AEROSPACE PLANE GUIDANCE USING TIME-SCALE DECOMPOSITION AND FEEDBACK LINEARIZATION

Single-stage vehicles using air-breathing propulsion hold promise for more economical delivery of payloads to orbit. Feedback guidance logic is developed for steering and accelerating such a vehicle along the super- and hypersonic segments of a near-minimum-fuel ascent trajectory. Accurate solutions of the minimum-fuel ascent problem show the effects of dynamic pressure, acceleration, and heating constraints and establish a basis for the development and assessment of guidance logic. The two-time-scale behavior in the optimal solution allows the state space to be decomposed into a control-dependent slow manifold and a family of fast manifolds.
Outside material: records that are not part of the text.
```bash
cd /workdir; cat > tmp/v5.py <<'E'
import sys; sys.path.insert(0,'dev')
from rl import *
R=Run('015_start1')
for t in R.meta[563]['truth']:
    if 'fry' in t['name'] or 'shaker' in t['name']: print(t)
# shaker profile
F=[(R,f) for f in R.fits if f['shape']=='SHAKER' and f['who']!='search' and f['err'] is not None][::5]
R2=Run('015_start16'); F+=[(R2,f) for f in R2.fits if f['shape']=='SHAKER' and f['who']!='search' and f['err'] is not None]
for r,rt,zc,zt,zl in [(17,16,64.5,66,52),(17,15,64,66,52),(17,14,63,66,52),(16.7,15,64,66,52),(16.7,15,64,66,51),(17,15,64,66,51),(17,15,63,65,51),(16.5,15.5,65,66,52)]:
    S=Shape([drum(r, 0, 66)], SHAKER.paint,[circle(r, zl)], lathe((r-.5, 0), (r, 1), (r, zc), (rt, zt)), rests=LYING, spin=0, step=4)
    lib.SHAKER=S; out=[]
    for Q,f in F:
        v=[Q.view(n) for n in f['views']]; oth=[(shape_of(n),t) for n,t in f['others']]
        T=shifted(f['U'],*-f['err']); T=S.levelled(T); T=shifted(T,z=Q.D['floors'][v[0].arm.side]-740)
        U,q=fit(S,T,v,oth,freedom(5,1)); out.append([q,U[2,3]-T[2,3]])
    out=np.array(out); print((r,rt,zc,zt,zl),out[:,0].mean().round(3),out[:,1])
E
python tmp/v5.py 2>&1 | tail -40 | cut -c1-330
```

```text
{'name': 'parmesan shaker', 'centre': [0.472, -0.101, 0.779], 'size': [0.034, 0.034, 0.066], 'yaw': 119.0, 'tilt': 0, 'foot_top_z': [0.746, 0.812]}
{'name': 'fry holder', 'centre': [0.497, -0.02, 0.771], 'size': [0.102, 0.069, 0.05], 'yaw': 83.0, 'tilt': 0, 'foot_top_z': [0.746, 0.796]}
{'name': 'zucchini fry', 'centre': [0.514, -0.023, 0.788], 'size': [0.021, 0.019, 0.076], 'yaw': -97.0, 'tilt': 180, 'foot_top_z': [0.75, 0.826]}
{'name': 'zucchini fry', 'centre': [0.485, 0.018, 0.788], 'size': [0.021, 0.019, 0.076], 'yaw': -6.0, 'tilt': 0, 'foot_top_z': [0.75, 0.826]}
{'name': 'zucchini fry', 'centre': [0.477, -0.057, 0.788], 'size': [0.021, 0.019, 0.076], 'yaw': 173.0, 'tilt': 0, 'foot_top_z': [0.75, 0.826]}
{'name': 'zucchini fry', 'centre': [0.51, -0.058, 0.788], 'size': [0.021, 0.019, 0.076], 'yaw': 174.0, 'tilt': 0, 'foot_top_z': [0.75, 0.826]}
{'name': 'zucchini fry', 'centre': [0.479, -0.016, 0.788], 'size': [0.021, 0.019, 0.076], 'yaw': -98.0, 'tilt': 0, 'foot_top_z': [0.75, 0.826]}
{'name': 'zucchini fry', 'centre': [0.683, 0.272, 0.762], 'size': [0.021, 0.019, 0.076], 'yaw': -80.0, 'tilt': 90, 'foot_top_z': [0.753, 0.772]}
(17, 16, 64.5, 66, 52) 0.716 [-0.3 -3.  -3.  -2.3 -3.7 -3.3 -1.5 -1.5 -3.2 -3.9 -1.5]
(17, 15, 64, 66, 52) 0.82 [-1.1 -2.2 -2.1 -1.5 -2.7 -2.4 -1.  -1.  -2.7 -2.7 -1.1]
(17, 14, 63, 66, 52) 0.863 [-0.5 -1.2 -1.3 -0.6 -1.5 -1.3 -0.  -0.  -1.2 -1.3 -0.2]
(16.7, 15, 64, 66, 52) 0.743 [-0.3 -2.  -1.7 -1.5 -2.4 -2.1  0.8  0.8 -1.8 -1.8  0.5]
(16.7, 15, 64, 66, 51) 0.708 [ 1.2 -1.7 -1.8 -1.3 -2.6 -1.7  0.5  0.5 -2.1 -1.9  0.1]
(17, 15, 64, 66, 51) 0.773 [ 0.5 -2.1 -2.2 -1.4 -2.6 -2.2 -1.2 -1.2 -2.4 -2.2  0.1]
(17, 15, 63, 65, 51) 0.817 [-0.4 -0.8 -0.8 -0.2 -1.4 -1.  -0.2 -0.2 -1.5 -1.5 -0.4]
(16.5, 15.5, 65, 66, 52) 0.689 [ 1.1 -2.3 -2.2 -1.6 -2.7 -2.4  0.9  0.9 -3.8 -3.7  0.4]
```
Near-optimal guidance is obtained by constructing a composite control law from the control for flying the minimum-fuel reduced-order trajectory on the slow manifold and a control for tracking the optimal reduced-order trajectory. The tracking problem is solved as a family of regulation problems corresponding to the family of fast manifolds, using the feedback linearization methodology from nonlinear geometric control theory. A complete characterization is given of all state transformation-static feedback pairs that lead to exact linearization of the fast dynamics. Simulation shows that the composite control law produces a near-minimum-fuel ascent.